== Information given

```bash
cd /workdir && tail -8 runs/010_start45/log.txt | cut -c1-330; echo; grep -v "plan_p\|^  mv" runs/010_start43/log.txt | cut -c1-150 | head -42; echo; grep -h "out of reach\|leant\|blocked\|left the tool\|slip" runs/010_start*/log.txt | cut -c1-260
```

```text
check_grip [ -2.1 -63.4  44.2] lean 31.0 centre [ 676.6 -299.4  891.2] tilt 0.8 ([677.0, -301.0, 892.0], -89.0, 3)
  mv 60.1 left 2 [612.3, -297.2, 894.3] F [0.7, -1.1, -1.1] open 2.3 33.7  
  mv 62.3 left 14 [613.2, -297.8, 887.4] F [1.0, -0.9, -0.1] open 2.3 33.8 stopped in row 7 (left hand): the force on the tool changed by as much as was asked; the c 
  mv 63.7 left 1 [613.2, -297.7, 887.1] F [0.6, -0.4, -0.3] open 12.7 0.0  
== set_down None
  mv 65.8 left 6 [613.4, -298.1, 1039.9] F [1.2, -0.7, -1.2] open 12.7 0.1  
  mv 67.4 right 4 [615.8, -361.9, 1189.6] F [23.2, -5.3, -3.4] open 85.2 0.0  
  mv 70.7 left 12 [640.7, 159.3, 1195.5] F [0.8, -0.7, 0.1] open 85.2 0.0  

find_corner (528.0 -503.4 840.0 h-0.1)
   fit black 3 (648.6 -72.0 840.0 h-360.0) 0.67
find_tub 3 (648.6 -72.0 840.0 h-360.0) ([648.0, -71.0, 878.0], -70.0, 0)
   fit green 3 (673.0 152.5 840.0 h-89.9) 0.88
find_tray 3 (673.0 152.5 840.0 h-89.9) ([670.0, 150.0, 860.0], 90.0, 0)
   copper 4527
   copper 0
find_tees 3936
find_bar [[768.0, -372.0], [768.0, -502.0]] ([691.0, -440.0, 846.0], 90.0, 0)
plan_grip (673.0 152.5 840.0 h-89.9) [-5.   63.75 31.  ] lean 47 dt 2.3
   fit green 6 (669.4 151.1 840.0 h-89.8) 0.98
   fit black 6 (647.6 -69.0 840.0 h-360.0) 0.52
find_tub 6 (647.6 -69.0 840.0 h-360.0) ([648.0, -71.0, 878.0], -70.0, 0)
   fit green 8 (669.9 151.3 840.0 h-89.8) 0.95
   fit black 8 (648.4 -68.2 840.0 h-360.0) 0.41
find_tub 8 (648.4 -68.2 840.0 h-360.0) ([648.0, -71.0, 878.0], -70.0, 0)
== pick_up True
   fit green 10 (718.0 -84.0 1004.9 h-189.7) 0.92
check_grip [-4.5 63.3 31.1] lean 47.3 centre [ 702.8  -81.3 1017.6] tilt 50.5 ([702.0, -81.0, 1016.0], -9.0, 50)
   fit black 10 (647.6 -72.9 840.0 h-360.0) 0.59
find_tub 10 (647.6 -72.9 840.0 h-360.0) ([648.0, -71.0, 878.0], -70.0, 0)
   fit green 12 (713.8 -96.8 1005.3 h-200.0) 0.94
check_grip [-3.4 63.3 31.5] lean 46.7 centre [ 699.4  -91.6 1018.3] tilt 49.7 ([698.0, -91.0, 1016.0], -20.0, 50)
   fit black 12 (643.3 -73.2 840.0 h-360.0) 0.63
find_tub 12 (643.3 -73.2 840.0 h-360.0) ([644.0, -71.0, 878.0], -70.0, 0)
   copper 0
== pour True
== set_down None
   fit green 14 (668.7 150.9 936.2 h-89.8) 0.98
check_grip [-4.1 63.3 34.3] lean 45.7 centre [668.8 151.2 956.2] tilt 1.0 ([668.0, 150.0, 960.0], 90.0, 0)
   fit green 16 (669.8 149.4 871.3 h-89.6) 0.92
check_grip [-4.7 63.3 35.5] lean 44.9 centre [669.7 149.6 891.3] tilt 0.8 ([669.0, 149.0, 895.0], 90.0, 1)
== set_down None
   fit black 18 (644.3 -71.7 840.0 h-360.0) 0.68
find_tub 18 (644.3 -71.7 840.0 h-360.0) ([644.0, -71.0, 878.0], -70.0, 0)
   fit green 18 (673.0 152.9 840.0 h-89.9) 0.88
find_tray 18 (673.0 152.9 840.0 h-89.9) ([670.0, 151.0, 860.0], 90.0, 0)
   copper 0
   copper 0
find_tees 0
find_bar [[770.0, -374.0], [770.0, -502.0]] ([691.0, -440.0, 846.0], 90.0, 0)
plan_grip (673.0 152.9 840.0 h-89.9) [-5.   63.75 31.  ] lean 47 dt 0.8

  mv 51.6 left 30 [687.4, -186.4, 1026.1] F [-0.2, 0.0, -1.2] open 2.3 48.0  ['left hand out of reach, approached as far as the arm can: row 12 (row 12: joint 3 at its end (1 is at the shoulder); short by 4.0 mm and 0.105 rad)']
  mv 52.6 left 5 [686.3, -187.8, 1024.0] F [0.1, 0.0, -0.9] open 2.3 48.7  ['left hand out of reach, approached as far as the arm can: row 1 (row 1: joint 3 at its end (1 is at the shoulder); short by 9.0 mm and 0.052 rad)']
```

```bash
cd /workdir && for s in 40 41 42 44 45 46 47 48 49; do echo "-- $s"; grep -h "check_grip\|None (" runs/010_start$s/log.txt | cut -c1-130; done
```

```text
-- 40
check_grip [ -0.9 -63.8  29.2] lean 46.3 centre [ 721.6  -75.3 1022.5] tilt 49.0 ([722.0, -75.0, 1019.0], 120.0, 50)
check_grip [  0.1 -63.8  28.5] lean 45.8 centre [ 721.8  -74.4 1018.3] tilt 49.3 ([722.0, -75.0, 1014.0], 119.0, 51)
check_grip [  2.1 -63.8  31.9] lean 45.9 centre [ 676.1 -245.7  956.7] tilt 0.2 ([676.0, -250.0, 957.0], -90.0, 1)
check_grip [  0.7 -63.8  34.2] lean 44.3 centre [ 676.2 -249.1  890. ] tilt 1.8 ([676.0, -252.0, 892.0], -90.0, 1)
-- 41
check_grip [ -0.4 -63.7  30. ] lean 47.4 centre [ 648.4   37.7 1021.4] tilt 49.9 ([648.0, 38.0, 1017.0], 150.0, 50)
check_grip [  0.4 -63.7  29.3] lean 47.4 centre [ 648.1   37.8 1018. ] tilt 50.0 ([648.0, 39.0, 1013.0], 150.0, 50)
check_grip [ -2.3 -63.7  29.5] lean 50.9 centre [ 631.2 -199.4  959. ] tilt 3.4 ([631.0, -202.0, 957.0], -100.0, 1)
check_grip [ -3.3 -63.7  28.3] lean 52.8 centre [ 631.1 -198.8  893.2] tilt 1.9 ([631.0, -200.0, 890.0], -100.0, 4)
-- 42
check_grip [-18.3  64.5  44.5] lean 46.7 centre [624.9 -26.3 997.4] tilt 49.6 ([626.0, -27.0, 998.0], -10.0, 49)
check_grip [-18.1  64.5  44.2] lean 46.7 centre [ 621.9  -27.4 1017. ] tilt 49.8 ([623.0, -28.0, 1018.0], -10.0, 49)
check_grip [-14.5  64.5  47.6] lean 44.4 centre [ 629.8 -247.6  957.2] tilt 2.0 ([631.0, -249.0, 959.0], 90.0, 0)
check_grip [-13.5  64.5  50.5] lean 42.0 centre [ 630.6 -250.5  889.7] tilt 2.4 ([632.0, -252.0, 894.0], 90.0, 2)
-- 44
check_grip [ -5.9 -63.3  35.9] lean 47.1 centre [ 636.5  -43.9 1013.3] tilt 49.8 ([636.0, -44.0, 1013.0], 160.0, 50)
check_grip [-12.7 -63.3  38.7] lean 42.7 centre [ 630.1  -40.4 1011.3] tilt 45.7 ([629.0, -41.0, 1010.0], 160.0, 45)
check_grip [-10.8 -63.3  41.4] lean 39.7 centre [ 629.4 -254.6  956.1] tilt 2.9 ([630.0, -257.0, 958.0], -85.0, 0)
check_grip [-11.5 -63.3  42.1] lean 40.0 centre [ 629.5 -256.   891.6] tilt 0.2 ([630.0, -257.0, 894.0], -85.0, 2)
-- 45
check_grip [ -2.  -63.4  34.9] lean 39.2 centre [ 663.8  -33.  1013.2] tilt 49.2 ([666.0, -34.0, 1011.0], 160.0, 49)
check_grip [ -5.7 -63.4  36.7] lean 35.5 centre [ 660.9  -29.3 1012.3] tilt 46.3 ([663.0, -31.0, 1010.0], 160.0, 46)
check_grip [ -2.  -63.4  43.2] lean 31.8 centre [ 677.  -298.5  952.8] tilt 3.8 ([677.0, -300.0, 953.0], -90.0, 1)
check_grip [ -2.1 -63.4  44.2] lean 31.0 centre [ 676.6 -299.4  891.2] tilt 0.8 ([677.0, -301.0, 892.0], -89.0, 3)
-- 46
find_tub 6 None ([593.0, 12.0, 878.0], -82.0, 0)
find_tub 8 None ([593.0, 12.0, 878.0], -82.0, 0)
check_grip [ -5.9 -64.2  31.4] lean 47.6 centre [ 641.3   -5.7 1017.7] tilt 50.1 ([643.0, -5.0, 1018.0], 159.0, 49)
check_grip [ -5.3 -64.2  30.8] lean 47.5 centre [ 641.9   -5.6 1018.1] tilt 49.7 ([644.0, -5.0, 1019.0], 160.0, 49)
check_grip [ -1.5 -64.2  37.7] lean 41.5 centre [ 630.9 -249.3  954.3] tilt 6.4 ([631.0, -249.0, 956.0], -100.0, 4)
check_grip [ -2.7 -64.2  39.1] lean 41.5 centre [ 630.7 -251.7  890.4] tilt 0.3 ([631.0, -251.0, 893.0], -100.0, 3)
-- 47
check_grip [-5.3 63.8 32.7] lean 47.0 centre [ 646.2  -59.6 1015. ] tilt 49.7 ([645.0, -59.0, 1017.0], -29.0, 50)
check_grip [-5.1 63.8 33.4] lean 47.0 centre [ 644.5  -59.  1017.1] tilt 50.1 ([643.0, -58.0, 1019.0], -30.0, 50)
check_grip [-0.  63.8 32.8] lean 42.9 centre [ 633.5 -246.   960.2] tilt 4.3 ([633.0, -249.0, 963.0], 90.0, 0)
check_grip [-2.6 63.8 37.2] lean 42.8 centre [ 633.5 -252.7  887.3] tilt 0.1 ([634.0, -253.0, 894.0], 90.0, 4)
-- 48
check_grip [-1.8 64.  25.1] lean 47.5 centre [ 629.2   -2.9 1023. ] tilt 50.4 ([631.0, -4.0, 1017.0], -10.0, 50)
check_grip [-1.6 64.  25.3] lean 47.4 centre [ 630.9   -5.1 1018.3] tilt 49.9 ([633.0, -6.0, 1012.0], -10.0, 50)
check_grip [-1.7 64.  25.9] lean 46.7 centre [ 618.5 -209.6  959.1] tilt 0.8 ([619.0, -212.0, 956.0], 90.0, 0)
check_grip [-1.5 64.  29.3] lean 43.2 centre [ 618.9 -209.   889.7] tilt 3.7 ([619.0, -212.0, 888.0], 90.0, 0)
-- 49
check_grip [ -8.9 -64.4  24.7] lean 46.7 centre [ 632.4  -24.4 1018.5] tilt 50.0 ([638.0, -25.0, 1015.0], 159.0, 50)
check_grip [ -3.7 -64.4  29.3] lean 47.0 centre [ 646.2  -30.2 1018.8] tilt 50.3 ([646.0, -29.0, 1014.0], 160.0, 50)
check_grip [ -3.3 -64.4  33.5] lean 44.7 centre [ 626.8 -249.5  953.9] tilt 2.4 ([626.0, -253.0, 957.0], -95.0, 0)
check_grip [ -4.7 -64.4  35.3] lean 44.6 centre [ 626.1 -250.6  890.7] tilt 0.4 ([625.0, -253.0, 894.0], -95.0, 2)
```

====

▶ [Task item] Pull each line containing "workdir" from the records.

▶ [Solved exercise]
cd /workdir && tail -8 runs/010_start45/log.txt | cut -c1-330; echo; grep -v "plan_p\|^  mv" runs/010_start43/log.txt | cut -c1-150 | head -42; echo; grep -h "out of reach\|leant\|blocked\|left the tool\|slip" runs/010_start*/log.txt | cut -c1-260
cd /workdir && for s in 40 41 42 44 45 46 47 48 49; do echo "-- $s"; grep -h "check_grip\|None (" runs/010_start$s/log.txt | cut -c1-130; done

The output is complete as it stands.